Та же самая водная гладь, так чутко отражавшая ночью берега и острова, теперь сверкает и переливается в свете всемогущего солнца. Вот и старина Куста идет-бредет по мысу, направляясь туда, где — он видел вчера поздно вечером — прогуливалась его дочь. Там есть искривленный ствол березы, однако же Кусте не годится присаживаться на него, и вообще не годится останавливаться здесь надолго. Впрочем, он вряд ли так уж понимает, что эта спокойная прогулка продиктована его ночными наблюдениями. И хотя ни один из дней долгой жизни человека не бывает точно похож на другой, но это воскресенье видится Кусте Салмелусу совсем особенным. И все потому, что дочка, к которой он так сильно привязан, как обычно привязываются к единственному ребенку, впервые целую неделю отсутствовала, сегодня снова дома и очень скоро опять уедет. Уже вечерним пароходом.

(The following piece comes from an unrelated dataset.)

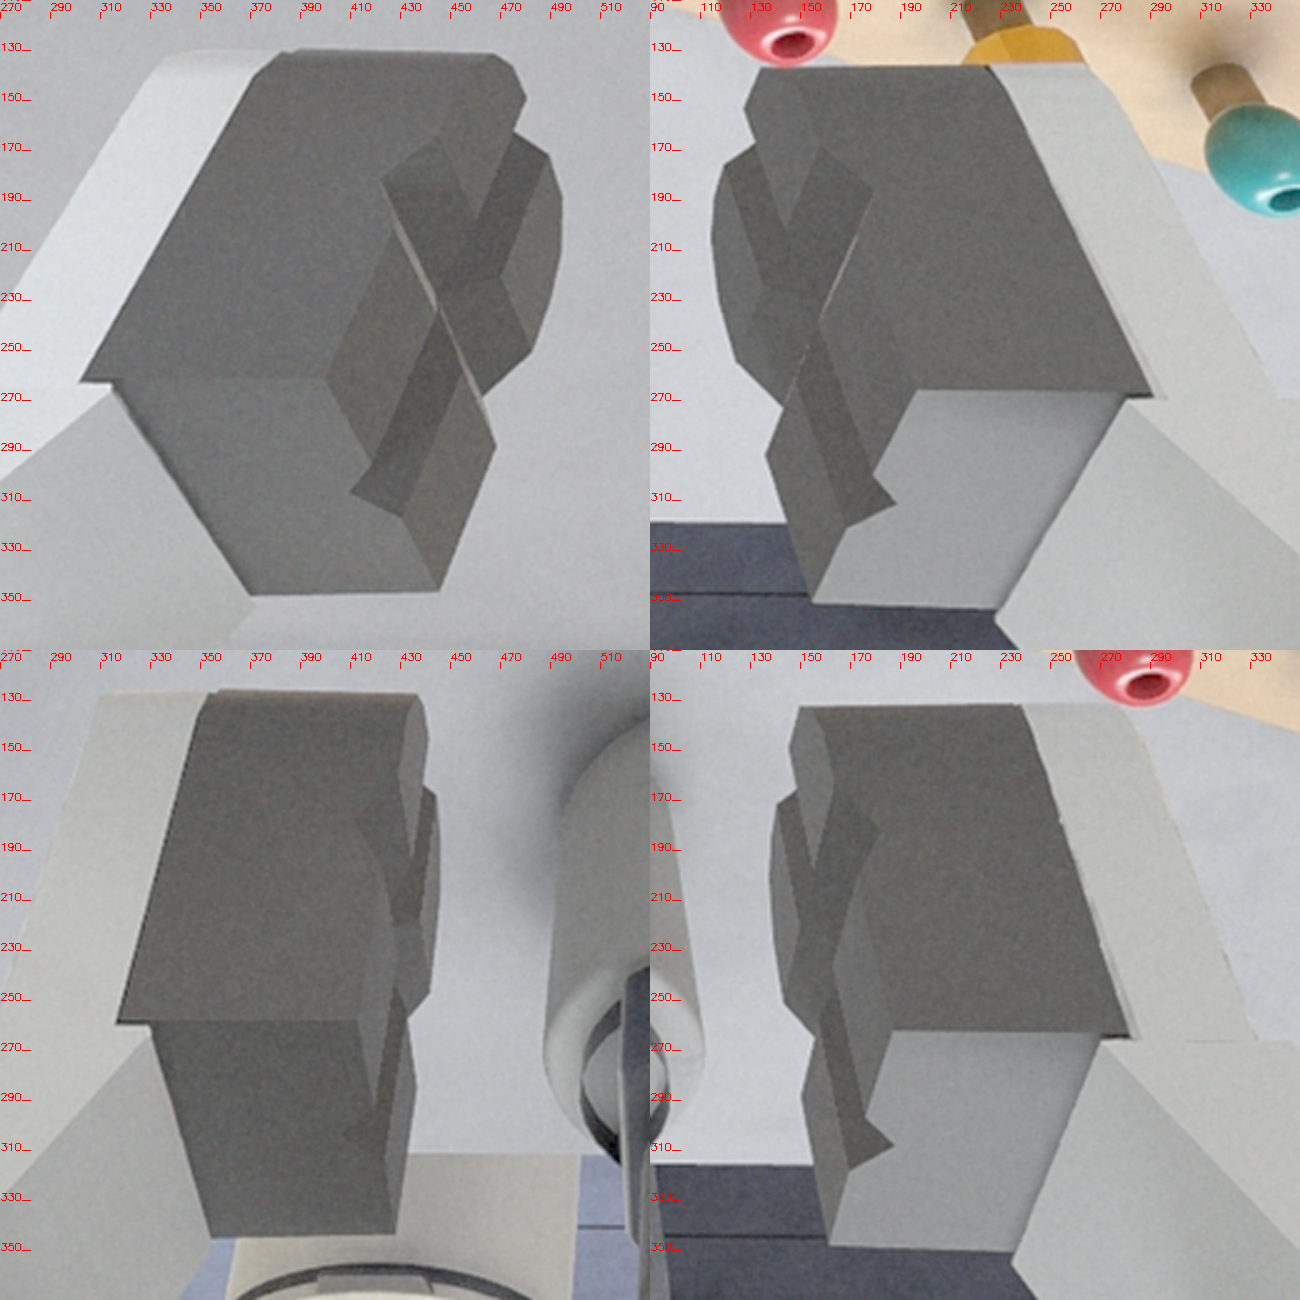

Да ее и сейчас нет дома. Девочка пошла в деревню посоветоваться насчет платья. Там, в маленькой комнате портнихи, девушки обычно утром по воскресеньям примеряют платья, находящиеся в работе, или доверительным шепотом советуются с портнихой о покрое и фасоне нового. Через неделю и Силье предстоит праздник — как же это называется? — возобновление договора о таинстве крещения… Силью-то крестили еще там, в большом зале дома Салмелусов… И вот уж девушка заказывает себе платье для конфирмации. На мгновение ему вспомнились и бледные лица покойных детей… О чем только не вспомнит одинокий старый человек, когда он без особой на то причины забредет на конец мыса и остановится там постоять среди прибрежных кустов. На нем жилетка и синяя рубашка, из рукавов которой глядят сильные кисти рук, — старые пальцы его еще гибкие. Если бы его мать вернулась в этот мир, зная лишь то, что знала в миг своего ухода, она могла бы подумать, что видит мужа своего, покойного Вихтори Салмелуса. Цвет волос и глаз сына, первоначально бывший таким же, как у матери, настолько изменился от времени, от ветров и бурь жизни, что стал похож на цвет волос и глаз его покойного отца. Вот таким Куста, сын Вихтори Салмелуса, идет обратно к избе. Скоро небось и ему придет срок… Но сейчас он смотрит, не возвращается ли дочь. Правда, он и сам может накрыть на стол, бесчисленное количество раз он делал это и в прошедшие годы, и на минувшей неделе. Однако же ему было бы очень приятно, если бы это сделали сегодня руки дочери, коль уж она на сей раз дома.